Caching Prompts and Responses
The second customer asking "What are your business hours?" shouldn't cost another $0.002 in tokens. Exact-match caching is the lowest-complexity cost optimization in LLM apps — hash the input, return the stored output, skip the API call. Teams that skip it pay double for every FAQ, every repeated eval run, and every integration test in CI.
Response cache architecture
import hashlib
import json
def cache_key(request: CompletionRequest) -> str:
payload = {
"model": request.model,
"messages": request.messages,
"temperature": request.temperature,
"tools": request.tools,
"response_format": request.response_format,
"tenant_id": request.tenant_id,
}
return hashlib.sha256(
json.dumps(payload, sort_keys=True).encode()
).hexdigest()
async def cached_complete(request: CompletionRequest) -> str:
key = cache_key(request)
if cached := await redis.get(f"llm:{key}"):
metrics.cache_hit(request.feature)
return cached
response = await provider.complete(request)
ttl = ttl_for_feature(request.feature)
await redis.setex(f"llm:{key}", ttl, response)
return response
Store in Redis for sub-millisecond lookups. For large responses, store in S3 with Redis holding the pointer.
What to cache (and what not to)
Good candidates:
- FAQ and support responses
- Classification labels on stable content
- Structured extraction on documents that don't change
- Embedding vectors (keyed by content hash — never re-embed)
Bad candidates:
- Responses including live data (stock prices, inventory)

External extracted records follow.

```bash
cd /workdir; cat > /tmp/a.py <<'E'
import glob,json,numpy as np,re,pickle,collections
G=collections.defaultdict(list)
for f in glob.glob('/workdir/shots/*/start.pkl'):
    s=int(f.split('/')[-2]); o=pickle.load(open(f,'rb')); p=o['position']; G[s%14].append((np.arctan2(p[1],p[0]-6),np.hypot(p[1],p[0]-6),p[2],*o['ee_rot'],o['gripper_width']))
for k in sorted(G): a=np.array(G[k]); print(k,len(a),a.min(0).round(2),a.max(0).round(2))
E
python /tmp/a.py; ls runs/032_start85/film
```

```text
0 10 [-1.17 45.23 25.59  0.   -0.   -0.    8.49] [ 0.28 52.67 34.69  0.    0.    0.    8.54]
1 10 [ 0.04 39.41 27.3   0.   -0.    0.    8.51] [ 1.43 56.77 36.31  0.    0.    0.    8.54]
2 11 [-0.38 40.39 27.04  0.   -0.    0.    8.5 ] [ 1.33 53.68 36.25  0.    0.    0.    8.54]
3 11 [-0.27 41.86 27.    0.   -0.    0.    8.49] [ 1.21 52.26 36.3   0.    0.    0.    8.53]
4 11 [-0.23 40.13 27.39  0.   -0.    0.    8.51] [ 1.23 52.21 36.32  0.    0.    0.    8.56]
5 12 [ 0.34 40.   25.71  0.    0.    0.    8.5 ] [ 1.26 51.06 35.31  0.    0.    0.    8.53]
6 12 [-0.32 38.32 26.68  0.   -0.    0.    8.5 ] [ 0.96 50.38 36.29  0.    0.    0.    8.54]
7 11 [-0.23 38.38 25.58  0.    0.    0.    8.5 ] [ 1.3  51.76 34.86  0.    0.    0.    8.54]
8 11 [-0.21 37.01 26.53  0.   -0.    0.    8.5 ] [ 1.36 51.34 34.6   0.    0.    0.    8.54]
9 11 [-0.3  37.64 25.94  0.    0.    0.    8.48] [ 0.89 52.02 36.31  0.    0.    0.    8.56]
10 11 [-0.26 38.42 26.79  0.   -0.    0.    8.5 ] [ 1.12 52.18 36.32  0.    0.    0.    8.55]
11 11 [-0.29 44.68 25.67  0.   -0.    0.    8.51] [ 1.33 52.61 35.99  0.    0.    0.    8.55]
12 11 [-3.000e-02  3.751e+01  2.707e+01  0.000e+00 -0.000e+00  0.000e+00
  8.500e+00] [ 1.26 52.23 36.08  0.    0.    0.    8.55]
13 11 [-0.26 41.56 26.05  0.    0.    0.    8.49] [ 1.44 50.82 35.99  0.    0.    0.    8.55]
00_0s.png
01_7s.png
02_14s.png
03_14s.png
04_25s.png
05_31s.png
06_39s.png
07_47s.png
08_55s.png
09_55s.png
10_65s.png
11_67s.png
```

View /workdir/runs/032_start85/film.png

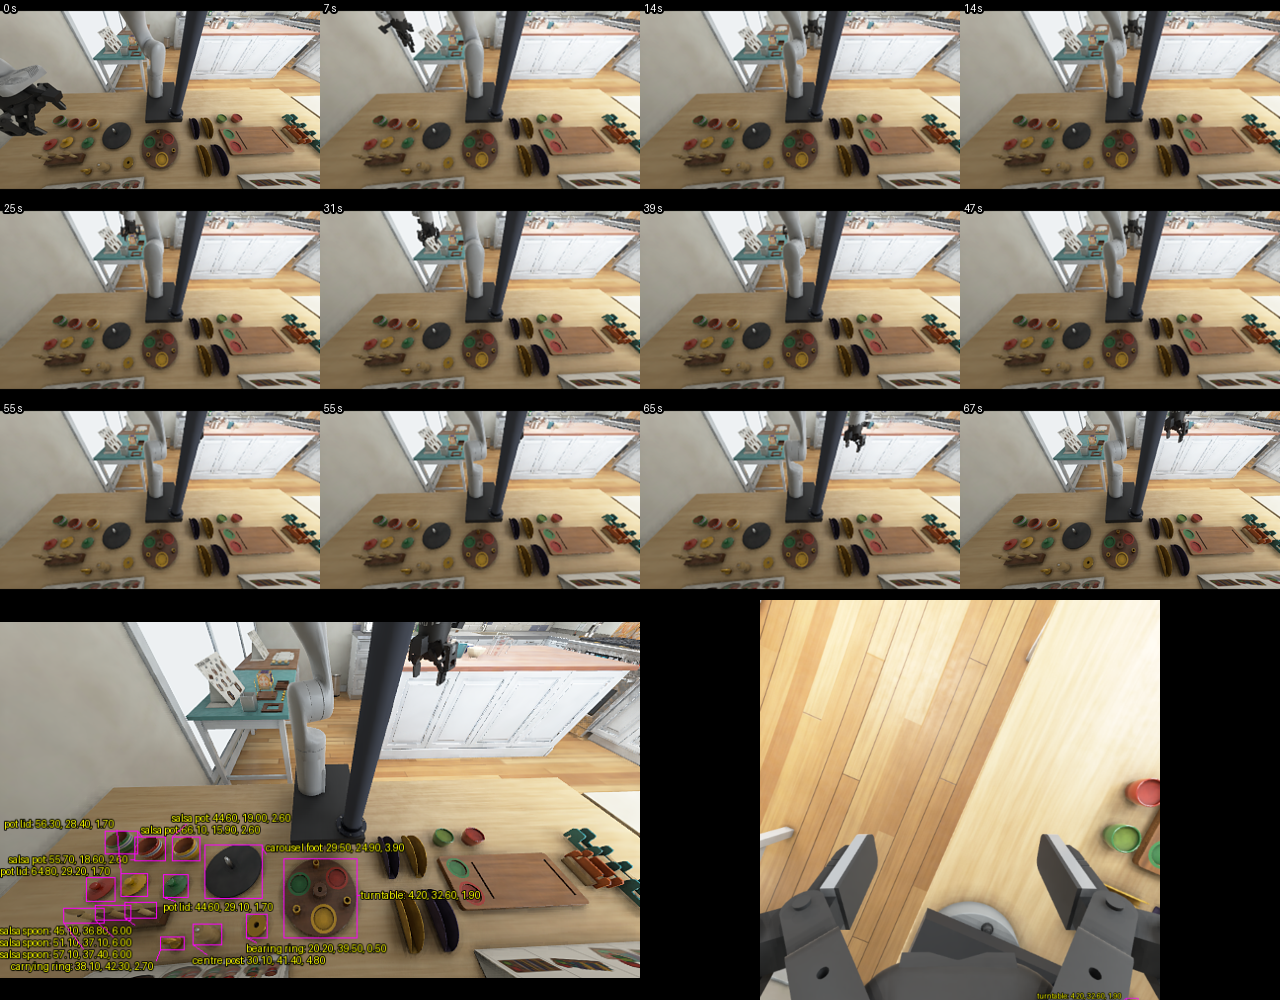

- Creative generation with temperature > 0 (same input, different output by design)
- Personalized recommendations
- Anything where stale answers create liability
When in doubt, cache with short TTL and stamp entries with cached_at so downstream can warn users.
Provider prompt caching
OpenAI and Anthropic cache identical prompt prefixes automatically:
┌─────────────────────────────┐
│ System prompt (10K tokens) │ ← cached prefix (discounted)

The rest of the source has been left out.